Accommode-moi, chéri!

Par Josée Pilotte

Difficile de passer à côté des accommodements raisonnables encore cette semaine. Que voulez-vous: Hérouxville, ses discipes, ses démagogues et ses détrateurs animent toujours nos soupers familiaux. Et tout le monde en parle!
À mon avis, on est en train de virer fou avec tout ça. Y’avait qu’a voir ce pauvre homme prêcher ses vérités sur un plateau sans voix afin de prendre la mesure de toute cette démesure.

Commencez-vous, vous aussi, d’en avoir un peu ras-le-pompon?!

Mais puisque le sujet semble incontournable, je vous propose plutôt de cuisiner nos accommodements sur le grill amoureux.
À vos tabliers, ça garde propre, l’amour est plein de cochonneries!

Non mais! Pensez-y un peu: votre douce moitié, votre chéri, votre amoureux, votre bébé, votre darlin’, votre minou, votre pitou, votre mamour, votre doudou… le couple, votre couple, n’est-il pas, malheurement, un lieu propice aux accommodements (dé)raisonnables qui finissent par s’imposer à force de ménage, de lavage, de vidage de lave-vaisselle, de comptes à payer, d’enfants à élever, de marathons sans fin, de baise programée et de «rhubes» à soigner…

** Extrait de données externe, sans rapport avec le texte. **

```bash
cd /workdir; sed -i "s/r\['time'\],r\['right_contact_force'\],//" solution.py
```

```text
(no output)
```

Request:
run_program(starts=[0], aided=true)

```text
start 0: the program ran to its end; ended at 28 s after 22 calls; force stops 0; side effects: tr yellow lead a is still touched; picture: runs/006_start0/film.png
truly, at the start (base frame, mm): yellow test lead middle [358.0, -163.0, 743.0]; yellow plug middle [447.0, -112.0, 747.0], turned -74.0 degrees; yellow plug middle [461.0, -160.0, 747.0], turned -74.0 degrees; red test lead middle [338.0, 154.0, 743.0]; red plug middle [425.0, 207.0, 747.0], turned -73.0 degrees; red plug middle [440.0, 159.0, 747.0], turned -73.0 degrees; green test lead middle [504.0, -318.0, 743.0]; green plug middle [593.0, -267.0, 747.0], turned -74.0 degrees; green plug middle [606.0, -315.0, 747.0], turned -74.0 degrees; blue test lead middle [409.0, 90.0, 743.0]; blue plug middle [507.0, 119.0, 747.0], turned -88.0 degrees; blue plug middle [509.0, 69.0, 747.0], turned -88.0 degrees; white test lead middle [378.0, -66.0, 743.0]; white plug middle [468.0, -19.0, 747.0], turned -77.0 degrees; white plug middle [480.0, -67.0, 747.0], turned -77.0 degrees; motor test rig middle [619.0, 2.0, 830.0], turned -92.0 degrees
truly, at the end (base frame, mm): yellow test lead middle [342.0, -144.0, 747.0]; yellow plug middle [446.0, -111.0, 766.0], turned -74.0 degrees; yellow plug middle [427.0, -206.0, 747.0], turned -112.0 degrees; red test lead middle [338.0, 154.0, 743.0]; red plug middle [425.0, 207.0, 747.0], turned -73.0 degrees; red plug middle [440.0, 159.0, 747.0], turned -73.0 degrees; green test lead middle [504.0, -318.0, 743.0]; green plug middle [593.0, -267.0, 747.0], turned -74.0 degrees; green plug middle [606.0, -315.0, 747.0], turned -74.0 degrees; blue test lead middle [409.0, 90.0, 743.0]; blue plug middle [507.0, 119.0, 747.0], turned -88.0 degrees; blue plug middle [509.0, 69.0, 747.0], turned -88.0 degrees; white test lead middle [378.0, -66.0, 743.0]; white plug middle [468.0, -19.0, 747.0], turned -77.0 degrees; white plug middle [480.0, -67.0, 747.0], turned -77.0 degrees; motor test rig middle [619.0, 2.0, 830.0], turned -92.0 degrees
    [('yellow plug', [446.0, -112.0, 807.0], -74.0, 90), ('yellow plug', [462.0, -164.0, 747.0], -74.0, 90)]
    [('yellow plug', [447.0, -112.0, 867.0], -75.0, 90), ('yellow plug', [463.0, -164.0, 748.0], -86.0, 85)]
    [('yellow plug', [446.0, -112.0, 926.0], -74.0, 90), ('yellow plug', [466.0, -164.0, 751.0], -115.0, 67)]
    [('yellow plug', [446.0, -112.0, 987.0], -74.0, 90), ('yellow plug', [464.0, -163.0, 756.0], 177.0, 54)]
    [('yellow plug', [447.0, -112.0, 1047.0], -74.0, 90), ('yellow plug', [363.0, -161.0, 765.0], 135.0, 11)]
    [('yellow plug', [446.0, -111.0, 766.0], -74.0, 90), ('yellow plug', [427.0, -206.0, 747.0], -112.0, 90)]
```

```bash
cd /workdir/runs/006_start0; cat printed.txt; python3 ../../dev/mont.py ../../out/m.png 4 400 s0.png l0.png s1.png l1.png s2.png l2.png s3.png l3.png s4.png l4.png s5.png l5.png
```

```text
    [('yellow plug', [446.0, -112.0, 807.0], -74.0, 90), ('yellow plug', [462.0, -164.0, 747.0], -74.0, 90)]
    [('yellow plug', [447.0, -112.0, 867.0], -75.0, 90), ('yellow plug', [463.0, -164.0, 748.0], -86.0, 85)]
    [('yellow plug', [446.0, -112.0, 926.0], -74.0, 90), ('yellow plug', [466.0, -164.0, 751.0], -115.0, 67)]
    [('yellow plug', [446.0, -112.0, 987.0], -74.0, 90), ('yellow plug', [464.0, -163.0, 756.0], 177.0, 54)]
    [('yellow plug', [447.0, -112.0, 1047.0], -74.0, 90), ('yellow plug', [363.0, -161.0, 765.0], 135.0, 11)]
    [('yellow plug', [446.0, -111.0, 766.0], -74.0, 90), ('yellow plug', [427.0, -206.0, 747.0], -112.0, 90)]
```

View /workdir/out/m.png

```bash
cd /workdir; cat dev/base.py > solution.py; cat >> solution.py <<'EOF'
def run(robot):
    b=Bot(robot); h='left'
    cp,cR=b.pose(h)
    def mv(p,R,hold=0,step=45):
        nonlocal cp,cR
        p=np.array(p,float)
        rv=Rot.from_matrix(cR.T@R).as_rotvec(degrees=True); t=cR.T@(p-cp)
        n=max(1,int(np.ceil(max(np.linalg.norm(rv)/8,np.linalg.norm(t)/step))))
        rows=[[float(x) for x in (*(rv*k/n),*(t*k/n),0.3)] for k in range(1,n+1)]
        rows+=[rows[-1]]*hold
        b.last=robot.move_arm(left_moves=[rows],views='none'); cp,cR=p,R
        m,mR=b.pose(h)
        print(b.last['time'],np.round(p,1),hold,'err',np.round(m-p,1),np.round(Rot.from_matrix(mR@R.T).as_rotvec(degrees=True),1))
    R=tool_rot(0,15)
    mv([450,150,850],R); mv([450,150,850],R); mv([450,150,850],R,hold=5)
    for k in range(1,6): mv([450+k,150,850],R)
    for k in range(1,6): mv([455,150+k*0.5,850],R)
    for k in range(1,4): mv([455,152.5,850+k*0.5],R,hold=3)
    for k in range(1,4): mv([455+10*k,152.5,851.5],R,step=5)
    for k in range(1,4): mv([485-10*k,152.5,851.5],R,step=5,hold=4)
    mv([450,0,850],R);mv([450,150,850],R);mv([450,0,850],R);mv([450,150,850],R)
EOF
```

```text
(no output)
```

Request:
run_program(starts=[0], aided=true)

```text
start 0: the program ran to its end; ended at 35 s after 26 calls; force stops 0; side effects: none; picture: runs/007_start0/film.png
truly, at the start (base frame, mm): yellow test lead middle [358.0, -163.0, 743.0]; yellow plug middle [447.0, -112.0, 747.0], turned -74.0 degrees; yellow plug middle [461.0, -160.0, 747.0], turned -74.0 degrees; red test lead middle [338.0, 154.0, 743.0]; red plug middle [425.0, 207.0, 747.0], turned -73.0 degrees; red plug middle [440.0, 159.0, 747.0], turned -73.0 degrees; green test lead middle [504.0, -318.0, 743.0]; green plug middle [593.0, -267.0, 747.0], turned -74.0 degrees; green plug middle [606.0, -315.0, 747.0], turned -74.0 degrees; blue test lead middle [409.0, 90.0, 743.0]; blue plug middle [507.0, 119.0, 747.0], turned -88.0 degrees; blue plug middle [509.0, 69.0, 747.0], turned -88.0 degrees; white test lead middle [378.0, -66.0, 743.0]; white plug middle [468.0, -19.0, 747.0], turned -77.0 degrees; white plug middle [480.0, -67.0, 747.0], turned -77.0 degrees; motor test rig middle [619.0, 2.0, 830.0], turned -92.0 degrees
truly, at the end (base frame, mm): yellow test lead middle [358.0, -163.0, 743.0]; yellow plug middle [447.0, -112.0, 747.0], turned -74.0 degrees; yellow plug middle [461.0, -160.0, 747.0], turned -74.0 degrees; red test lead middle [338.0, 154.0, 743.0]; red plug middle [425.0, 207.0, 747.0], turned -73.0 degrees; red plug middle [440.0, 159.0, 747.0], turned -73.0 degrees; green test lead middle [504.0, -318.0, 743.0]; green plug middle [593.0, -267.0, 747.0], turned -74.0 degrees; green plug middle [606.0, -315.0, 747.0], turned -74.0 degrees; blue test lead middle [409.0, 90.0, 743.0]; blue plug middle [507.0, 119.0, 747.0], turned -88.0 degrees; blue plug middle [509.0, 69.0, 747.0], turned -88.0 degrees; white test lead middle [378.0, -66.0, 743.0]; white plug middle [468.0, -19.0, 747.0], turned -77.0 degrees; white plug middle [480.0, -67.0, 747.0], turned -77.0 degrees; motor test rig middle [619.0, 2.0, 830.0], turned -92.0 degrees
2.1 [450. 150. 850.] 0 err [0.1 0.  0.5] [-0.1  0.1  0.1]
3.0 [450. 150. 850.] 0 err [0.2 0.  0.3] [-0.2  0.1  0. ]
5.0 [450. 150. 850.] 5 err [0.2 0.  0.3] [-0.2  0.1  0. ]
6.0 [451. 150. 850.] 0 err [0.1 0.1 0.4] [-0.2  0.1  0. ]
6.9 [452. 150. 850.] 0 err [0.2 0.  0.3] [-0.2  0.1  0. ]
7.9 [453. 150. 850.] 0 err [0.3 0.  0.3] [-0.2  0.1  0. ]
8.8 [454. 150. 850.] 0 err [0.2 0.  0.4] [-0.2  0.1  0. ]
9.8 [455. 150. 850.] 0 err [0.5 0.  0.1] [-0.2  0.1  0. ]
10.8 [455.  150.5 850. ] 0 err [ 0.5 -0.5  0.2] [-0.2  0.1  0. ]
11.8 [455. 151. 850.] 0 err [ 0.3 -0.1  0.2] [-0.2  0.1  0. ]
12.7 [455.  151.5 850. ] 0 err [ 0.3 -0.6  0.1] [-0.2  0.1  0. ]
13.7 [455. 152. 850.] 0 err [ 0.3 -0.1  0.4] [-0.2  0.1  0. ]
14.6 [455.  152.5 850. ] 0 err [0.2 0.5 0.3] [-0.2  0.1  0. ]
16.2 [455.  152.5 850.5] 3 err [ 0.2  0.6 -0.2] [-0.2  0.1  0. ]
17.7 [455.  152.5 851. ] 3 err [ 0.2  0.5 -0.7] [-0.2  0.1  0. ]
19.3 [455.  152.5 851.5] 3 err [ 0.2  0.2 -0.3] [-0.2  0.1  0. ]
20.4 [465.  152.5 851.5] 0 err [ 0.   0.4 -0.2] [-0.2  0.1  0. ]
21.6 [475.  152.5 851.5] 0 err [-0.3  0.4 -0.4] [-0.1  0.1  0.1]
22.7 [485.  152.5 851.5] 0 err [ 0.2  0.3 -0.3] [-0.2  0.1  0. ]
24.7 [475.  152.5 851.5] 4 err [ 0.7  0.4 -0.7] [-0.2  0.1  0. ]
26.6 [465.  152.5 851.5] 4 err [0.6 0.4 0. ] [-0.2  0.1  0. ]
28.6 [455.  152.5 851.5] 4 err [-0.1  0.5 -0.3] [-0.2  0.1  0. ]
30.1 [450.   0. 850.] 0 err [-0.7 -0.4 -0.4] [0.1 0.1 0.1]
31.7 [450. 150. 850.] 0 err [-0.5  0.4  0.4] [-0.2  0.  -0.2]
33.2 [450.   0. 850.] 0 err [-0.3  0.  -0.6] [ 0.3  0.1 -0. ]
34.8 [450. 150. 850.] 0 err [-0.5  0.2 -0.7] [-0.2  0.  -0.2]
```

Les accommodements amoureux, comme les accommodements raisonnables, partent tous de beaux principes, mais finissent tous par nous donner mal au cœur un jour ou l’autre.

La tolérance?

C’est quand votre Michou garoche sa vaisselle, sale!, dans l’évier… au-dessus du lave-vaisselle. Vide! Et puis que mine de rien, en siffotant, tu vas remettre sa maudite assiette au lave-vaisselle. Toujours vide!

Le respect?

C’est quand tu t’es claquée, après une journée d’enfer pis qu’en rentant tu découvres un chéri évaché au milieu d’un champs de bataille, laissé derrière eux par les «flos», avec une boîte éventrée de St Hubert à ses pieds. Toi t’as même pas eu le temps de manger! Belle cruche, tu retires tes souliers sans faire de bruit pour pas risquer de troubler le précieux sommeil de tes trois hommes épuisés par leurs games de Xbox. C’tu bon le réconfort d’un bol de céréales froid!

L’ouverture?

C’est quand Mamour, après trois bières, lance devant vos amis communs, comme s’il parlait de la météo, qu’y connaît des gens qui connaissent des gens qui vivent des samedis soirs «rock’n roll» en échangeant leurs blondes, au lieu de leurs idées, dans le bain tourbillon du voisin. Y’é bon Mamour pour la pèche! Sauf qui se rappelle pas que l’odeur du poisson vous fait vomir!

Boring tout ça? Oui, un peu c’est vrai… mais ça peut être tellement rassurant qu’on risque d’en oublier les règles élémentaires du «couple 101»: admirer, séduire et communiquer!

Les raisonnables, les amoureux, accommodez-vous quand même pas trop… et dites-vous qu’y’a rien qu’un baiser passionné, un rendez-vous clandestin au Germain, un tango à l’horizontal un mercredi après-midi ne peut régler!!

Embrassez-vous passionnément, donc, mes valentines, mes valentins… surtout restez pas trop raisonnables: une «folie» par jour garde en vie l’envie!